The area between Laredo and Nuevo Laredo used to be somewhat permeable and allowed for more frequent travel from Mexico to the United States, Juarez said. In more recent years, however, it has become a highly militarized zone which imposes upon those who do not live on the border with an “us against them” mentality.

It is the goal of Rocha and the artist collective to dismantle this mindset and further emphasize the border as a cultural crossover, one that shapes the identities of thousands of Mexican-Americans.

“(The exhibit is) a very interesting take on not only cultural identity but also the ways in which artists work,” Juarez said. “The term we like to use in relation to that is ‘rasquachismo’ which is a term coined in Chicano philosophy. It’s this idea of mish-mashing and putting together things from all over the place.”

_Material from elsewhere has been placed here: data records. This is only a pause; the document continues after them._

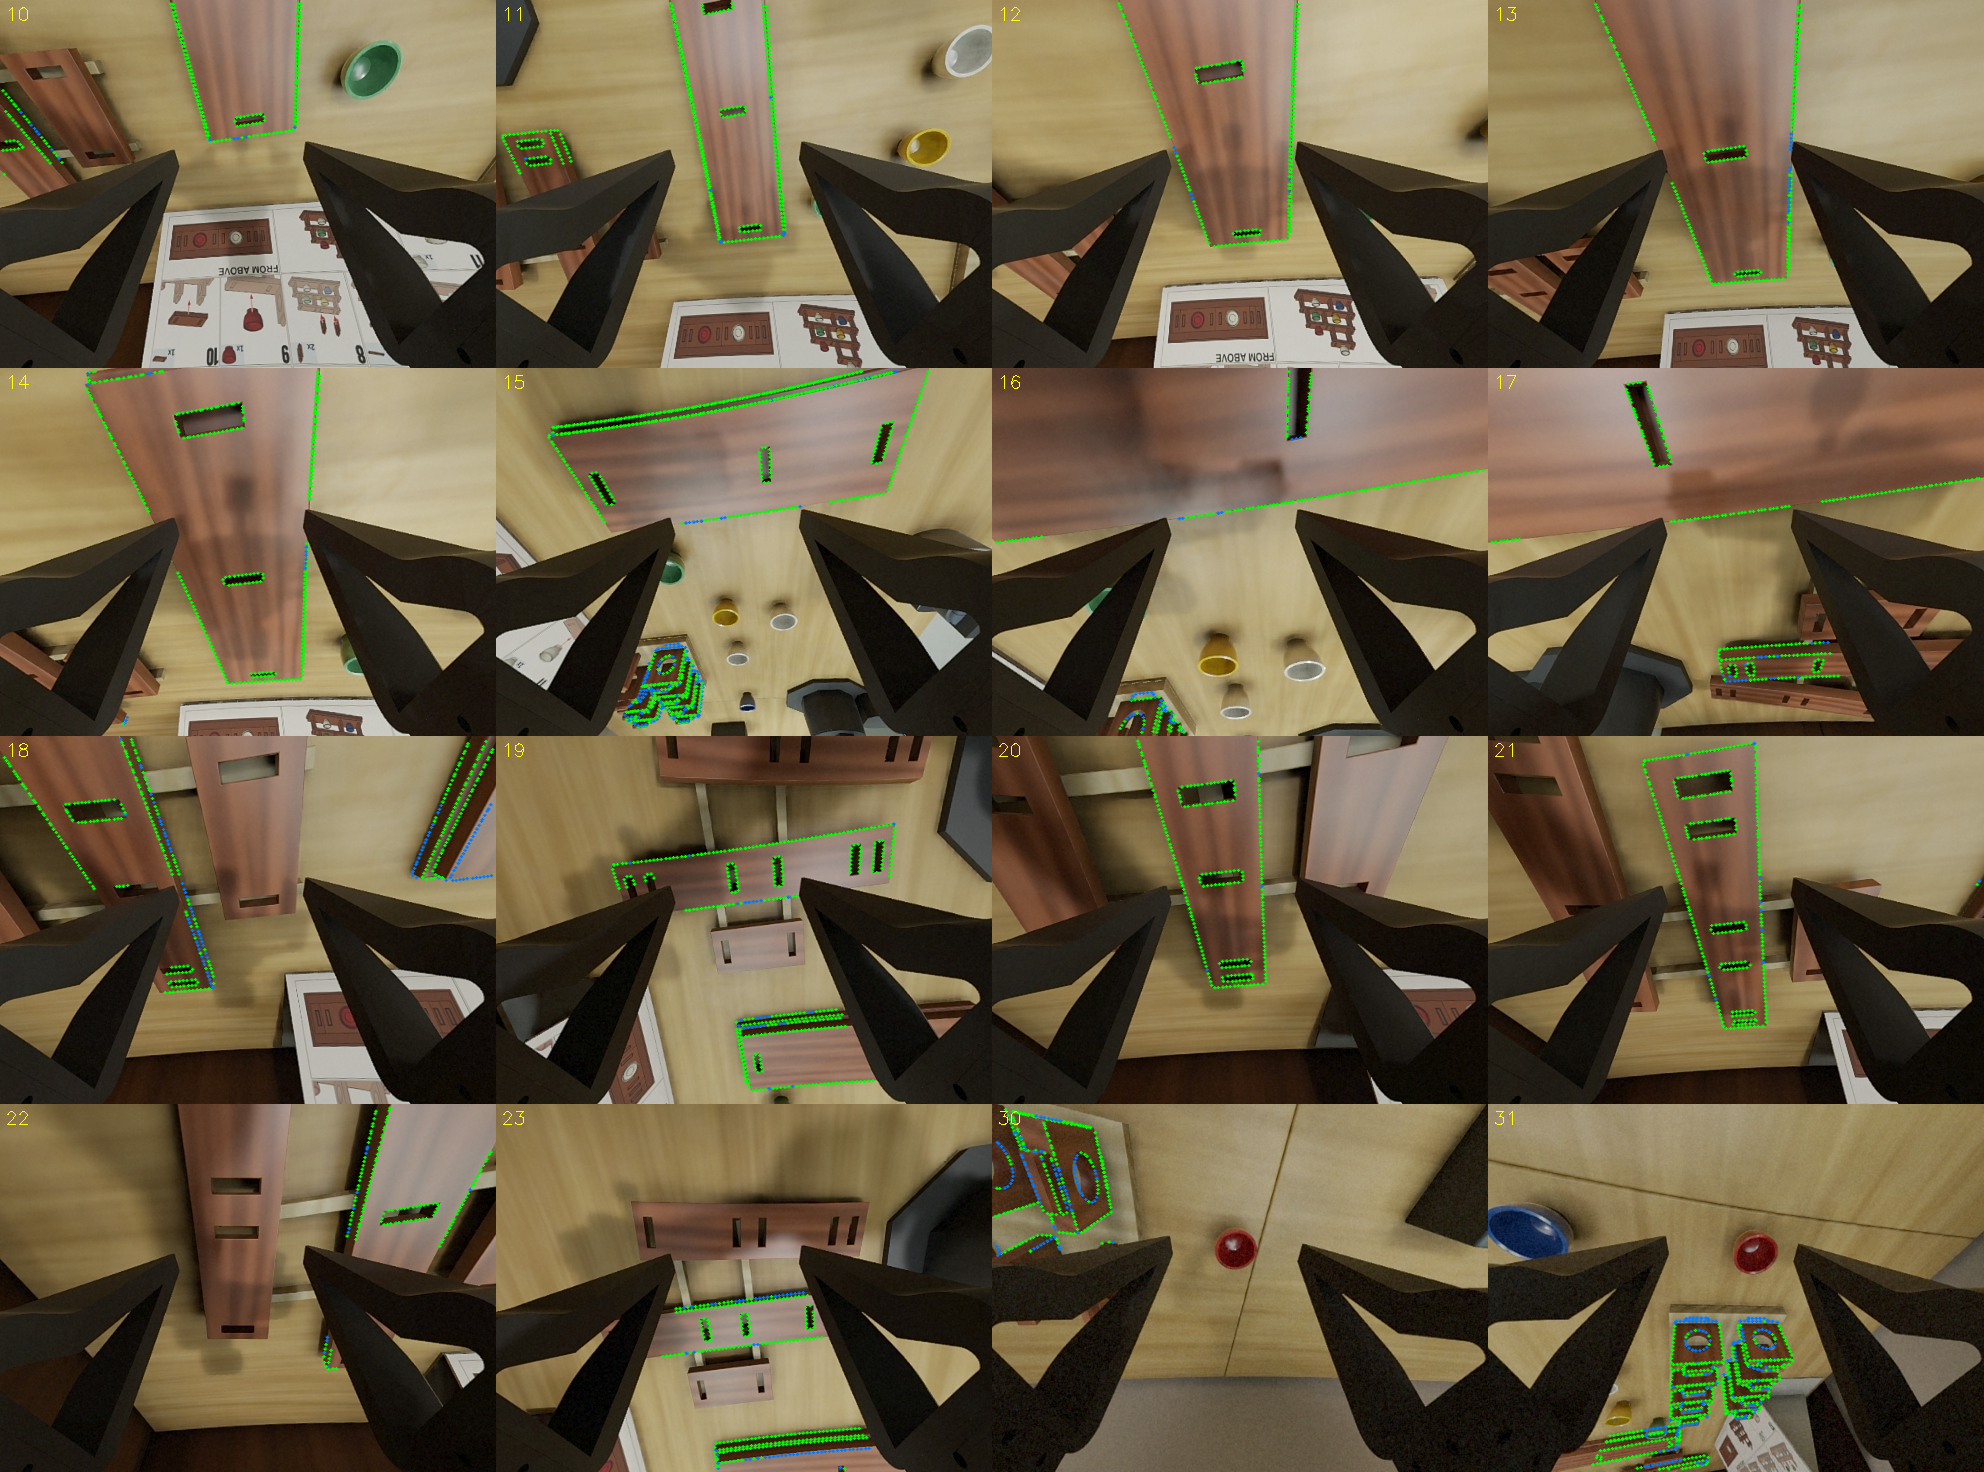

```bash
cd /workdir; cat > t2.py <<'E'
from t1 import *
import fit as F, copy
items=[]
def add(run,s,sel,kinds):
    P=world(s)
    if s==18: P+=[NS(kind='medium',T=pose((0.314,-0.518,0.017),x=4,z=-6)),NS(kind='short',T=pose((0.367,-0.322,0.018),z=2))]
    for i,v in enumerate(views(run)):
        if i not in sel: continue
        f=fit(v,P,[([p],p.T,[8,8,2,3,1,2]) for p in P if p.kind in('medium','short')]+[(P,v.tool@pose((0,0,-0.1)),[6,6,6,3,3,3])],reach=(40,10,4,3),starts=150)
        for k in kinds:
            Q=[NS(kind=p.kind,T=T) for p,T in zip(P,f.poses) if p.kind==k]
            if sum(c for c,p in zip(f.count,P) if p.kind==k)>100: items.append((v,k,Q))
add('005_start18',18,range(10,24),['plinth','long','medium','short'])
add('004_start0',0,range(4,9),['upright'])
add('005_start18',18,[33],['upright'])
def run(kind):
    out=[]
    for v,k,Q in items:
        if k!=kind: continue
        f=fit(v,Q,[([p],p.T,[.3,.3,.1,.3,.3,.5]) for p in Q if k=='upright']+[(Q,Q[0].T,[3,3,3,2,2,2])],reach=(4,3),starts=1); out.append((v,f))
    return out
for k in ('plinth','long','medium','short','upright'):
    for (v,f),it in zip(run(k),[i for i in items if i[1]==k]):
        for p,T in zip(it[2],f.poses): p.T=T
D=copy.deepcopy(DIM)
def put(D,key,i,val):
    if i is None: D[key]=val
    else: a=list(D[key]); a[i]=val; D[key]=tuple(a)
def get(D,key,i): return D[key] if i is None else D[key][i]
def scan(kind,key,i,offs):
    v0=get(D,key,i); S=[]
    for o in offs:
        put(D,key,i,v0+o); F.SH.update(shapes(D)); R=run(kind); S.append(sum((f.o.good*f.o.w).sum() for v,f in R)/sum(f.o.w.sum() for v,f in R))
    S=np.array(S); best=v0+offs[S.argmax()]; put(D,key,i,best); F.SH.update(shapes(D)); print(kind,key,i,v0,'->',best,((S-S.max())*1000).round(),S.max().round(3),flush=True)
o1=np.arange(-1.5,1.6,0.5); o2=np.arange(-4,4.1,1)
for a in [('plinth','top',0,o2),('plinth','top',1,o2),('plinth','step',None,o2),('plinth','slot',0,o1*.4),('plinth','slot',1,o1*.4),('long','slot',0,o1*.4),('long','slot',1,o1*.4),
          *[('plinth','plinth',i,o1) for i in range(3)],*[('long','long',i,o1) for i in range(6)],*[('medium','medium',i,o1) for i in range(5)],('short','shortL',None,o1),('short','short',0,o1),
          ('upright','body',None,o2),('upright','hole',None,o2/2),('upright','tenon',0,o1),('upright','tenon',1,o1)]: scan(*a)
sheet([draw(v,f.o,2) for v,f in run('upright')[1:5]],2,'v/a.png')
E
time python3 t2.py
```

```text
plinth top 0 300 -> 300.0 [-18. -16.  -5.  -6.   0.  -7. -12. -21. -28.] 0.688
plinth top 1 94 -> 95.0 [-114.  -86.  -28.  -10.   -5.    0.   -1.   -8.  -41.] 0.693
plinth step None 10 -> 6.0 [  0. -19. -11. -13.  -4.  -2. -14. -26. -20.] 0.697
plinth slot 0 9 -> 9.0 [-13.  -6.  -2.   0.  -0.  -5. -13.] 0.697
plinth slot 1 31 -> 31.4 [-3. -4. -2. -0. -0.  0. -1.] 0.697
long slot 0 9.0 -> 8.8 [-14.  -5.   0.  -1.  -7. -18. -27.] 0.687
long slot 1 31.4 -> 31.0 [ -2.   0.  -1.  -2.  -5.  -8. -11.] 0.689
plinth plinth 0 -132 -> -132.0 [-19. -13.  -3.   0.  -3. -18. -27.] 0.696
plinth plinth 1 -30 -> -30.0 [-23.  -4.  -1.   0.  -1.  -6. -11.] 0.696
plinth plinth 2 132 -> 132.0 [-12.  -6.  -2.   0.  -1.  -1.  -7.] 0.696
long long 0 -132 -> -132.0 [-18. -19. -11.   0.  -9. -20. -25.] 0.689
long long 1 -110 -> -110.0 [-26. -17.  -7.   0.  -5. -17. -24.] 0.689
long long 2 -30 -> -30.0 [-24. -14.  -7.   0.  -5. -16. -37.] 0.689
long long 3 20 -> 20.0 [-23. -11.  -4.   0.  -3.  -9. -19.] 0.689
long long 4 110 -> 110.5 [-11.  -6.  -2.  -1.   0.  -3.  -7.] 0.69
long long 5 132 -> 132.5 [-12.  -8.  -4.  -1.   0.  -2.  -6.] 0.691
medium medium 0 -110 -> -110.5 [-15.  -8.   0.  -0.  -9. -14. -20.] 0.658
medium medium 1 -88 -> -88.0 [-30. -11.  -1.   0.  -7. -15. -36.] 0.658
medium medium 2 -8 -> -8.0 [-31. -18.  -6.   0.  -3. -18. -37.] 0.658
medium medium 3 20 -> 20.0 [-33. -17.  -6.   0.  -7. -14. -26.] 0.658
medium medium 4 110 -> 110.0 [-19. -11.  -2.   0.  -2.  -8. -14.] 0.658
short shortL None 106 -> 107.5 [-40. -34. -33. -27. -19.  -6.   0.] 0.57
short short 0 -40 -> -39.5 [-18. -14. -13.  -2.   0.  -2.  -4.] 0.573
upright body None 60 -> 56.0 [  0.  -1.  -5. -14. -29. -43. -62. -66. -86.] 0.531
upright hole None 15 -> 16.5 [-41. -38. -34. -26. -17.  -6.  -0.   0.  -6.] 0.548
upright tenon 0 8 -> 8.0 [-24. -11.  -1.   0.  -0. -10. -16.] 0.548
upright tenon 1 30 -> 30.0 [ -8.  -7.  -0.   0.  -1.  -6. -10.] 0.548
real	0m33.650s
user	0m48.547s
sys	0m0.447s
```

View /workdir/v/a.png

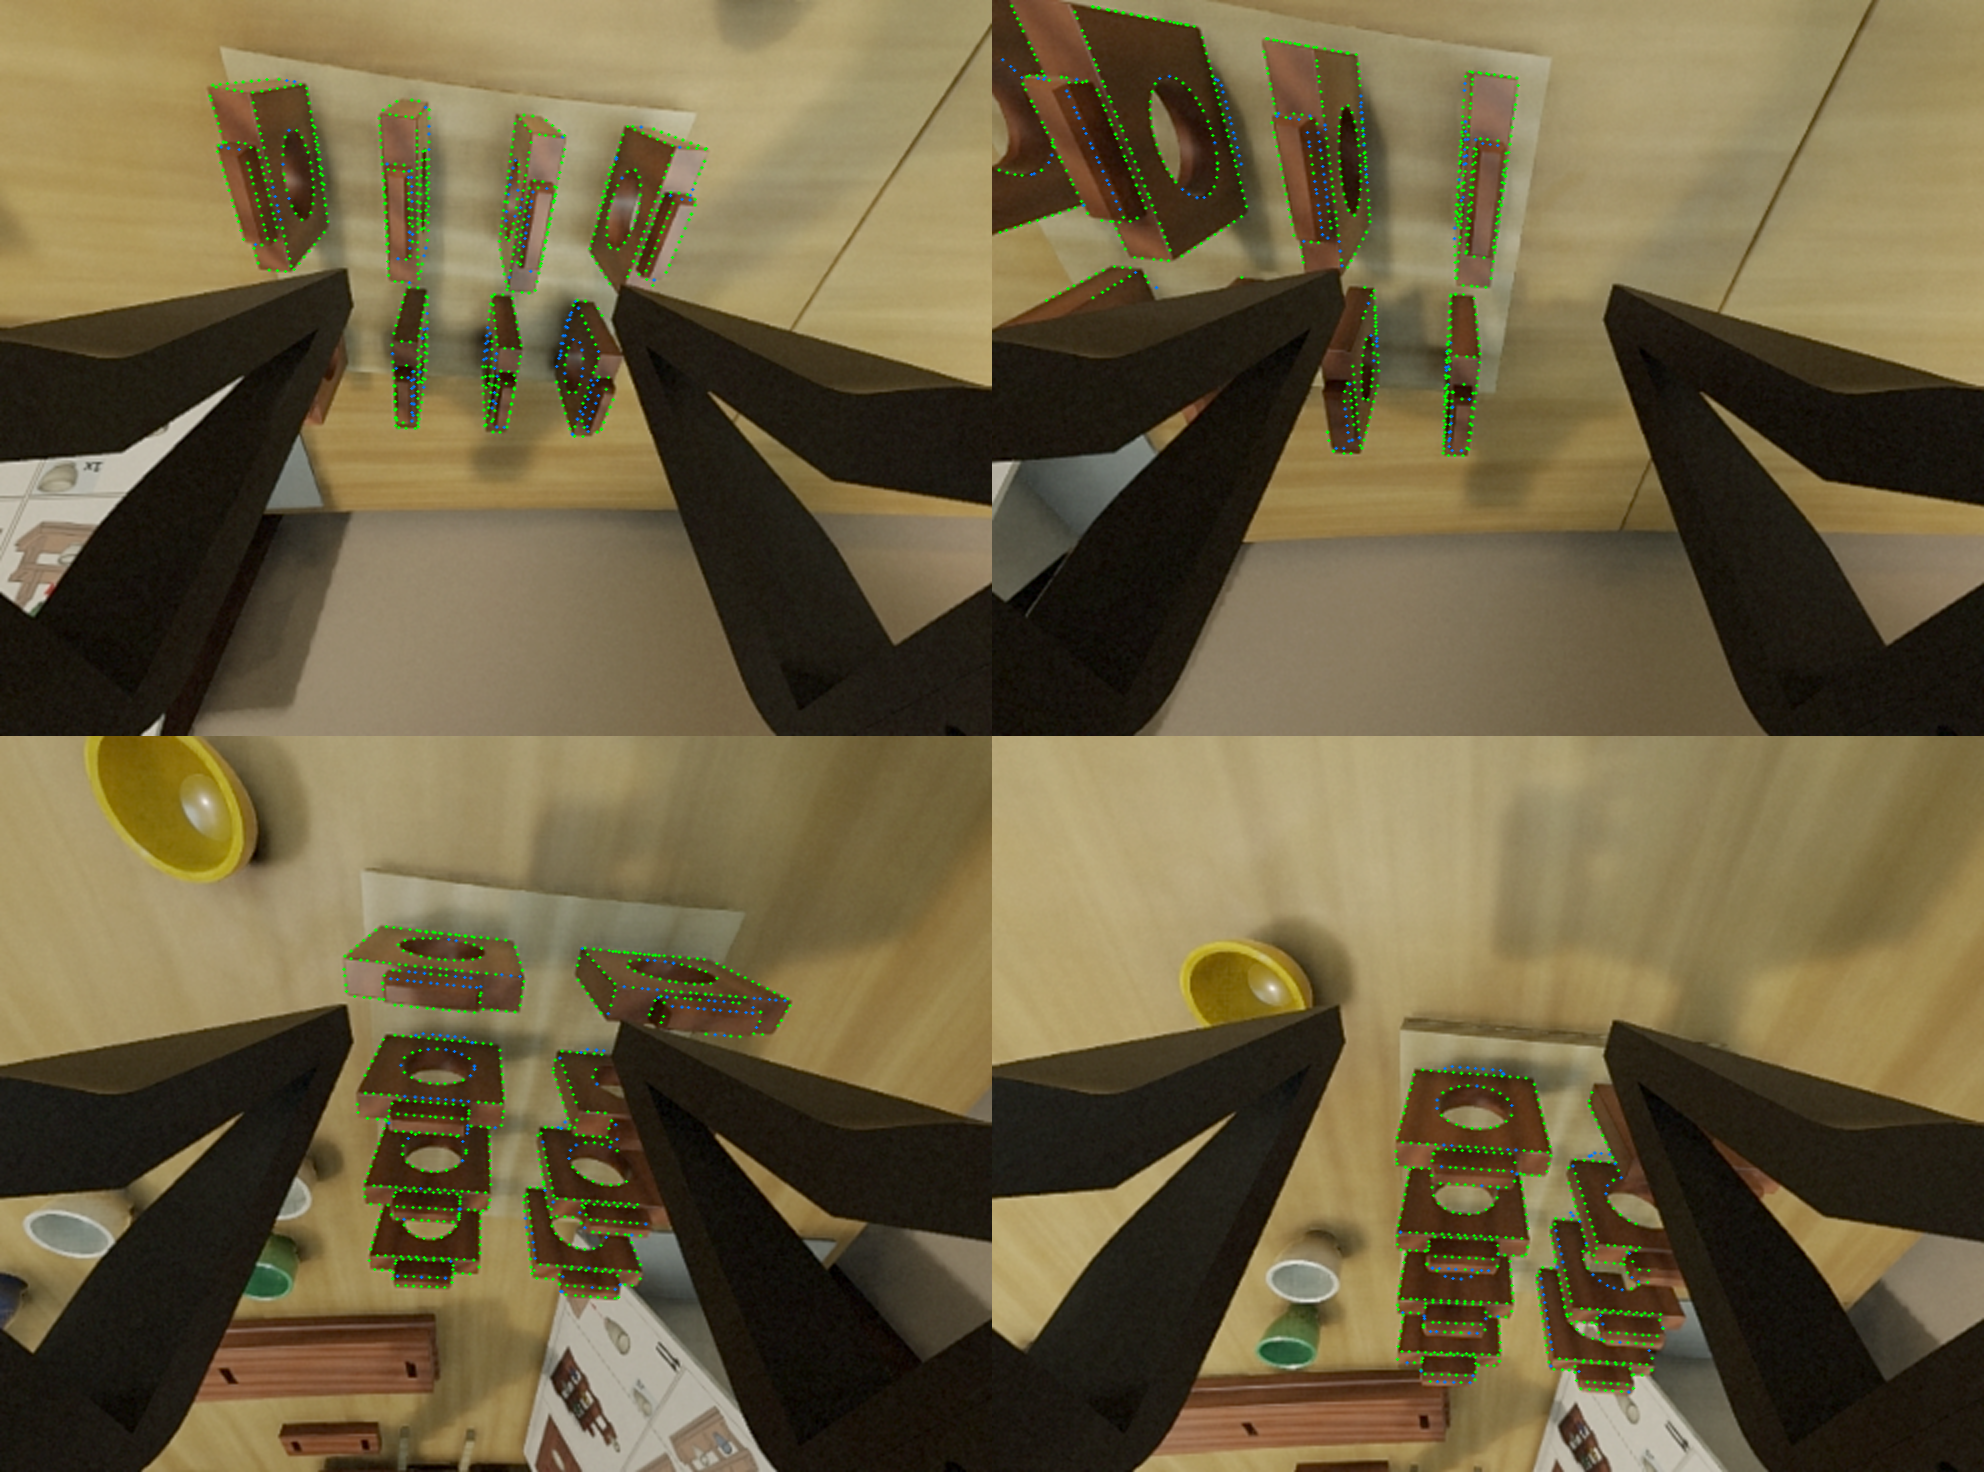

Rocha is intentional in his use of the words “border” and “weapon.” The title is up to interpretation by the general public, but for Rocha, it also refers to the borders that society creates and maintains, which he expressed through his artistic statement.

His exhibit aims to identify moments to connect with national and personal identity and better understand the state of our world.

“Political processes, all of the economic and migratory exchanges that happen at the border are one of the most important things in U.S. politics, overall,” said Matt Cleary, Associate Professor of political science in the Maxwell School of Citizenship and Public Affairs. “An exhibit like this can inform people and raise awareness of what the border is like.”

Cleary, whose areas of concentration include Mexican politics and Latin American culture, also noted how most Americans do not have a good understanding of the politics and relationship between Mexico and the United States because of how the border is covered in the media. Rocha’s exhibition will give voice to other people’s experiences with borders, highlight how borders are being redefined and create a spirit of pride.

“Our nation’s southern border, as with our northern border, has a distinct history,” May said. “It is a contested space and the cultural and artistic work that teases out these particularities, as Gil Rocha’s work does, touches all of us.”